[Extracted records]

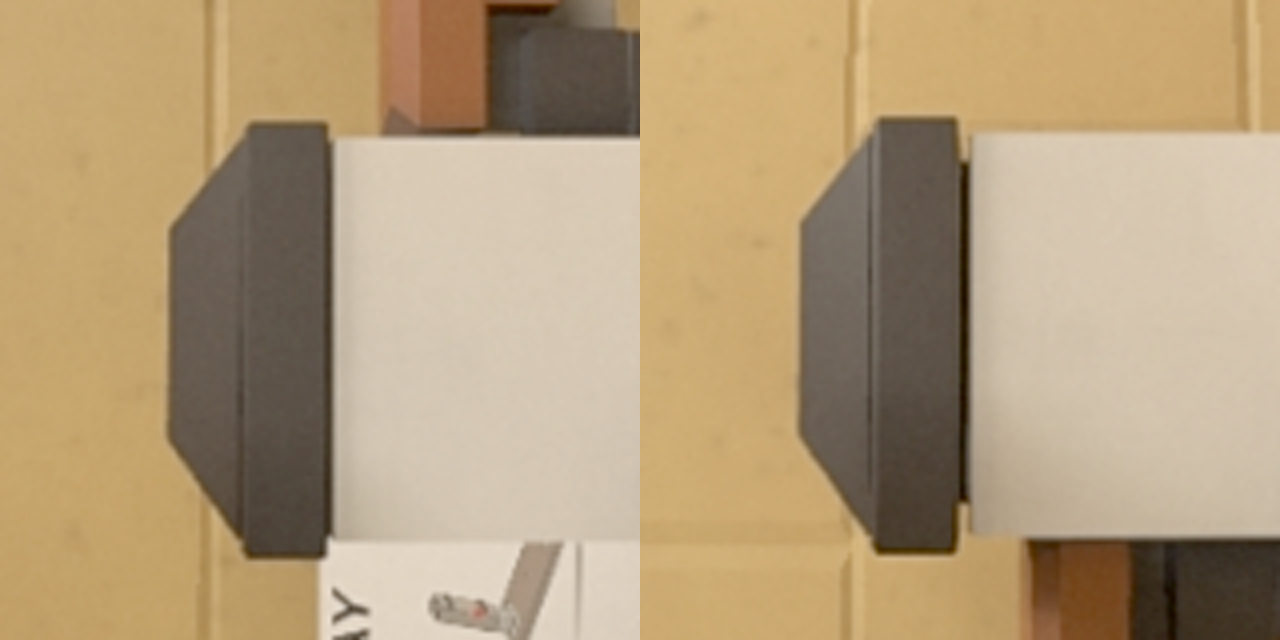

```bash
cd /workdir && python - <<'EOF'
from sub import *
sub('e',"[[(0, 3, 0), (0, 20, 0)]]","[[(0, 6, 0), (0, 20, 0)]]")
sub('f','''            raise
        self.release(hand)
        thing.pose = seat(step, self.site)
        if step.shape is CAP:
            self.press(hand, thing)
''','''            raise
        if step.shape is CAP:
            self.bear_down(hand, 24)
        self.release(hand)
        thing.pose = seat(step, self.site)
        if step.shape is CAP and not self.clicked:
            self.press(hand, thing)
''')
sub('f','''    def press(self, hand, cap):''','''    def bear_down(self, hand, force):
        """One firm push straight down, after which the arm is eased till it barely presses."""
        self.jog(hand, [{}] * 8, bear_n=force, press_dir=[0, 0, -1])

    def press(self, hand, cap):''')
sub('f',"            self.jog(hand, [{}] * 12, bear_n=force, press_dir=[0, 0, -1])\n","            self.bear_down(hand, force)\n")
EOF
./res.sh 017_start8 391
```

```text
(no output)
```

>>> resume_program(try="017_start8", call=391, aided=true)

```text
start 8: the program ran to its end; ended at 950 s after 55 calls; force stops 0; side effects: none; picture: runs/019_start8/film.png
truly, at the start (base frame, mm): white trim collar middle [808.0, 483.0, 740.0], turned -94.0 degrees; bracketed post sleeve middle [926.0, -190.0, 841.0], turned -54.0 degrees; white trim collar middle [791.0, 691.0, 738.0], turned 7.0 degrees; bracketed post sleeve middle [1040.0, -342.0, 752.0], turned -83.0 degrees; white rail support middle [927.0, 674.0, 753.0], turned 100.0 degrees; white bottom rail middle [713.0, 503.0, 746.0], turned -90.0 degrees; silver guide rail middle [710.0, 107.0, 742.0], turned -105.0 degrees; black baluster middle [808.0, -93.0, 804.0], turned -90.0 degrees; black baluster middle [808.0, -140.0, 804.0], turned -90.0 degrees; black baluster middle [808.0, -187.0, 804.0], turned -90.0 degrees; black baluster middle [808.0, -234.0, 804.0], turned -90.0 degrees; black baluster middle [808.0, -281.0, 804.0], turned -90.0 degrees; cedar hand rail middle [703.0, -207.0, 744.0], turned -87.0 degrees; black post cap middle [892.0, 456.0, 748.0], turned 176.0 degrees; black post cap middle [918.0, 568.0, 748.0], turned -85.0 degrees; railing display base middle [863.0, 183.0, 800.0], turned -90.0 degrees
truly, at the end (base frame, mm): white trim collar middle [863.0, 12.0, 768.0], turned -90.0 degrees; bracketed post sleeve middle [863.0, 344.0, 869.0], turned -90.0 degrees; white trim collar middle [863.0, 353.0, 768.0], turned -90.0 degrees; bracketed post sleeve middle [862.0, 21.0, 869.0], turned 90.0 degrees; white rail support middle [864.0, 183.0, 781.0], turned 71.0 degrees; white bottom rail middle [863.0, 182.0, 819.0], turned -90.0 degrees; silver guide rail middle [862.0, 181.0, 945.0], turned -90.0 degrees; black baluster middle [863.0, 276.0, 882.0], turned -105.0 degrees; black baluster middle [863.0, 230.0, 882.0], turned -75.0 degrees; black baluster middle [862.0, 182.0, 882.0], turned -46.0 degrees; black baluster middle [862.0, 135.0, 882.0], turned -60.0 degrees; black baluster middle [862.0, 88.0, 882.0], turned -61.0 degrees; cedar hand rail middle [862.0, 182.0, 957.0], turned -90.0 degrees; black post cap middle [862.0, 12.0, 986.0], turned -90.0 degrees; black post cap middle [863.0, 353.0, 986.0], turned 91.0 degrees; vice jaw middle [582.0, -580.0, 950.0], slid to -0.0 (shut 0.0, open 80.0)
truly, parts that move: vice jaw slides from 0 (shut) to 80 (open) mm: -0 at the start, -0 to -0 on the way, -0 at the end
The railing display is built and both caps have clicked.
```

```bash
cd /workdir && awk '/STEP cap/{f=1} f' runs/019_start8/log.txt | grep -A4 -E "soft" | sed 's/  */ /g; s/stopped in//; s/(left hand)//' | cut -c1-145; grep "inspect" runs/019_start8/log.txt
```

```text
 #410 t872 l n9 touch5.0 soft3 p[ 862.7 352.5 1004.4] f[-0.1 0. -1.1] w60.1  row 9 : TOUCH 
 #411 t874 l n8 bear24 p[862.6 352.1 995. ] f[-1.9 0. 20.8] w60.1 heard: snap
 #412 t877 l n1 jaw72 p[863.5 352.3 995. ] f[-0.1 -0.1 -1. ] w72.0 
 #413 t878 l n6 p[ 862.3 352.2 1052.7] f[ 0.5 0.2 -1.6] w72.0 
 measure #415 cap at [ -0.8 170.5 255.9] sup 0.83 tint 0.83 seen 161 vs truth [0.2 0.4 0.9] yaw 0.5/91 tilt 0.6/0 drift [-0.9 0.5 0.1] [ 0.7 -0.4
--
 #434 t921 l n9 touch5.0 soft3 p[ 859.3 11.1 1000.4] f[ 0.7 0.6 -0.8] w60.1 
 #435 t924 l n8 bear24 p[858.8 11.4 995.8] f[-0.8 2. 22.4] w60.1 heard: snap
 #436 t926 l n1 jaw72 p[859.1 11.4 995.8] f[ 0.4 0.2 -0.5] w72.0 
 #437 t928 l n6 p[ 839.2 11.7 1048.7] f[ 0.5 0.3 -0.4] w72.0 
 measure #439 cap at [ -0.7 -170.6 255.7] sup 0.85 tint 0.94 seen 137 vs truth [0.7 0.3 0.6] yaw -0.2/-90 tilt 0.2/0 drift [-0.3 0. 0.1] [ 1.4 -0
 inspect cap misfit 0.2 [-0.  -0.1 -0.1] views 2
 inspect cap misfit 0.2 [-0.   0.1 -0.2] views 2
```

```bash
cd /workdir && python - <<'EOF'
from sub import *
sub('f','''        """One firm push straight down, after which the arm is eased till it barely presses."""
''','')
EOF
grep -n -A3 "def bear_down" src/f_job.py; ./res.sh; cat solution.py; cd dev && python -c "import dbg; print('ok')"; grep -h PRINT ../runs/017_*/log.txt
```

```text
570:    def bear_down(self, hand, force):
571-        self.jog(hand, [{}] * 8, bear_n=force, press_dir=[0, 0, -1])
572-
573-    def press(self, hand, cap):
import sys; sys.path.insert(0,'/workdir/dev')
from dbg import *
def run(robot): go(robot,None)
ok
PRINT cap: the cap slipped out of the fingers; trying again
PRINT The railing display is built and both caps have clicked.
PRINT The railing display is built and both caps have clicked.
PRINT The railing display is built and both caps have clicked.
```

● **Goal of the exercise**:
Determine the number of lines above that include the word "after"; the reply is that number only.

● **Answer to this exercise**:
3